The reason that the church likes NFP/FAM is because it doesn’t do any of the above things. It respects the woman’s body, doesn’t cause the embryo to miscarry, and it includes God in the creation of life.

For a more detailed (and somewhat lengthy) explanation you can go here.

I just looked it up the chapter in Toni’s book, and it’s apparently based on the work of Dr. Landrum Shettles, who wrote How to Choose the Sex of Your Baby. Toni adapted his theories with an emphasis on Fertility Awareness principles.

Dr. Shettles claimed that his method is about 80-90% effective for choosing boys and 75-80% effective for choosing girls when the method is followed correctly.

Obviously, what I wrote above is a vast simplification, and you should do much more research before you blame me for getting the “wrong” baby! :slight_smile:

Well, I mean, you’re garaunteed 50% of that success rate right off the bat, right? My tap-dancing on a pool table wearing a gorilla costume method works at least -that- often. :slight_smile:

That sounds so much more fun than abstaining for three days! :smiley: Seriously, though, there’s a huge statistical difference between 50% and 80%. And since it’s absolutely non-invasive and we won’t be crushed if we have a boy, we decided to give it a whirl. And actually, for any one pregnancy during your entire childbearing years, you’re slightly more likely to have a boy (53% of live births are male), and even more likely to conceive a boy (62.5% of conceptions are male.)

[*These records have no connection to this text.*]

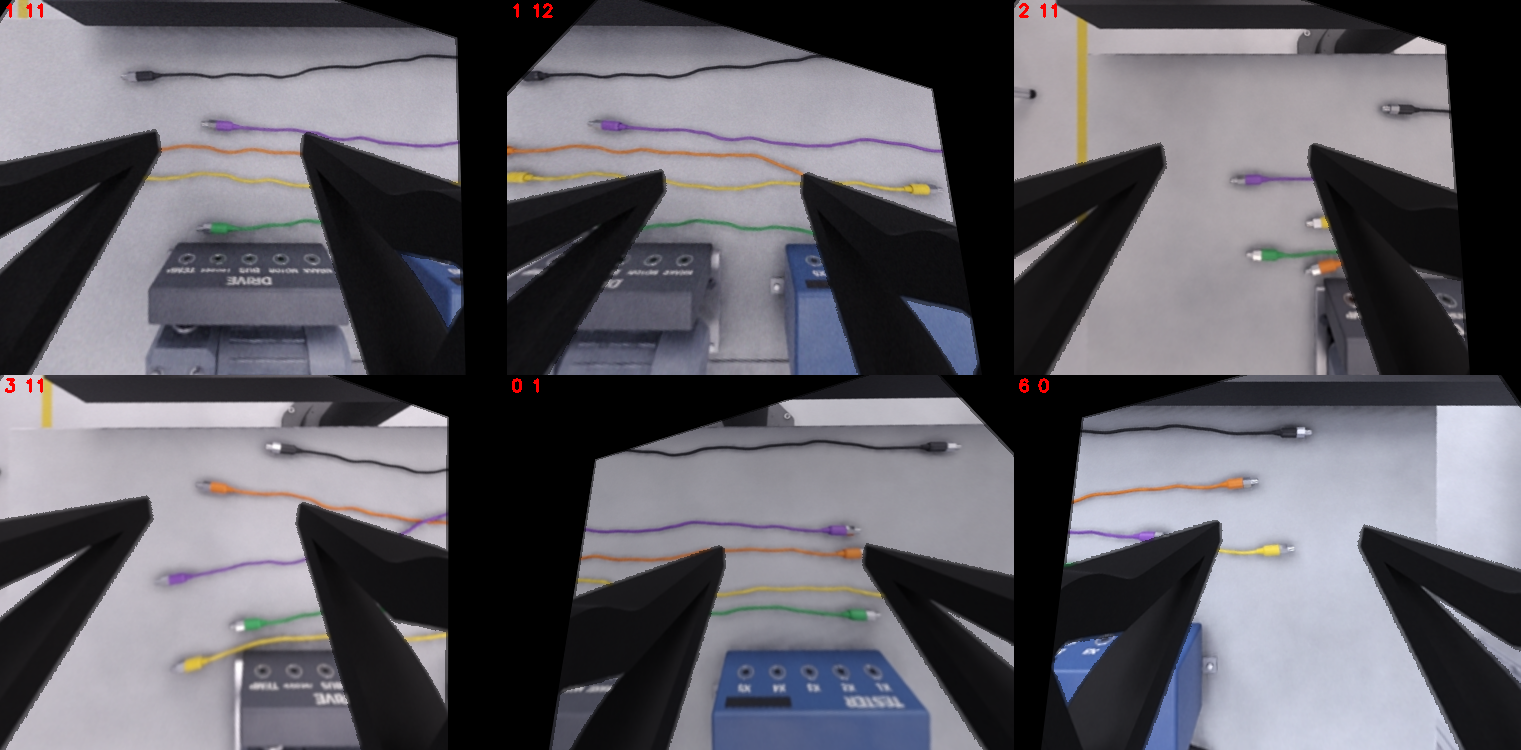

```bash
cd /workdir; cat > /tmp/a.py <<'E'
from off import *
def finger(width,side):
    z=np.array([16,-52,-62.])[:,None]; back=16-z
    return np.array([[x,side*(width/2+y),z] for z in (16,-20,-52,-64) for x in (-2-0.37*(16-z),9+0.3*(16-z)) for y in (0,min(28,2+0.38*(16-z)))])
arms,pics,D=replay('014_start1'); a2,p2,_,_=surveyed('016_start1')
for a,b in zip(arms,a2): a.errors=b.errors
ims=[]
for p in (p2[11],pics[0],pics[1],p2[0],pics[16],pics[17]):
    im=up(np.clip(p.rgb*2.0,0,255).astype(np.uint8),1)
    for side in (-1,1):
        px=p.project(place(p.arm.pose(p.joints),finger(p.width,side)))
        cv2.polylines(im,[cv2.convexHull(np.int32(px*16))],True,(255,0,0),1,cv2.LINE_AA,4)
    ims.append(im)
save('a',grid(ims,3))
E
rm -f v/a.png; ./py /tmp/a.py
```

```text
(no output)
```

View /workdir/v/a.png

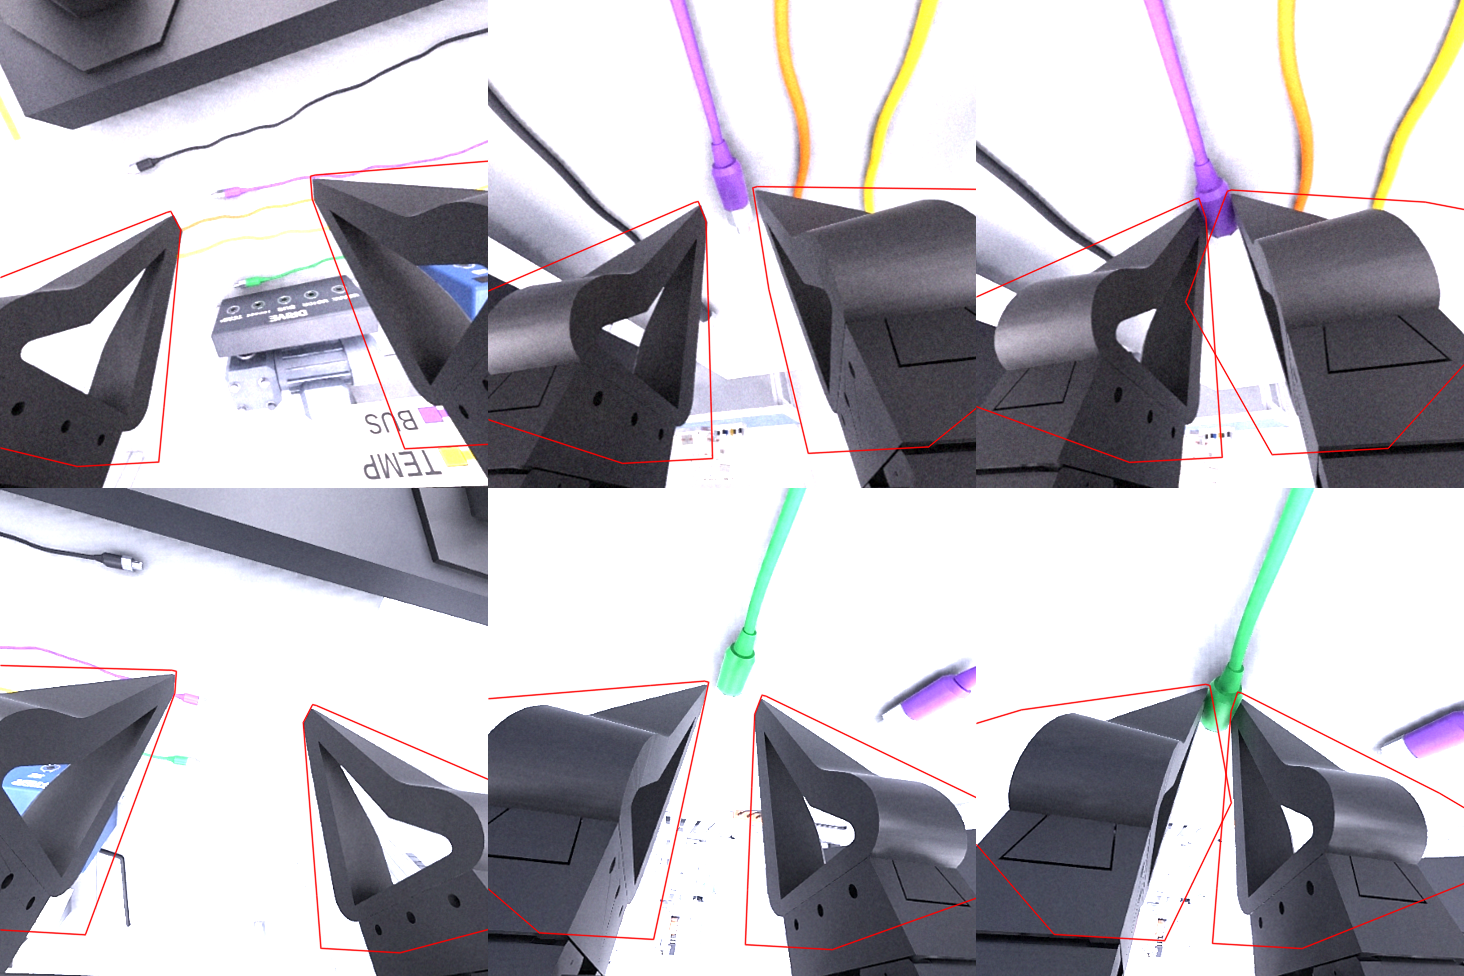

If you’re dead set against having a baby of the non-preferred gender, there are expensive lab procedures that will separate male from female sperm and do an in vitro with the preferred stock.

What about the uterus being a welcome place for the embryo to implant? At the end of a period or with other issues, would the uterus have the lining, etc., that is supposed to be prepared for the embryo?

The zygote doesn’t implant in the uterus until 2 weeks after fertilization, so there would be time for the endometrium to rebuild. Until then, it gets all it’s energy and nutrients from an egg sack, just like a chicken’s egg.

I know when I ovulate. I have pain and mucousy discharge.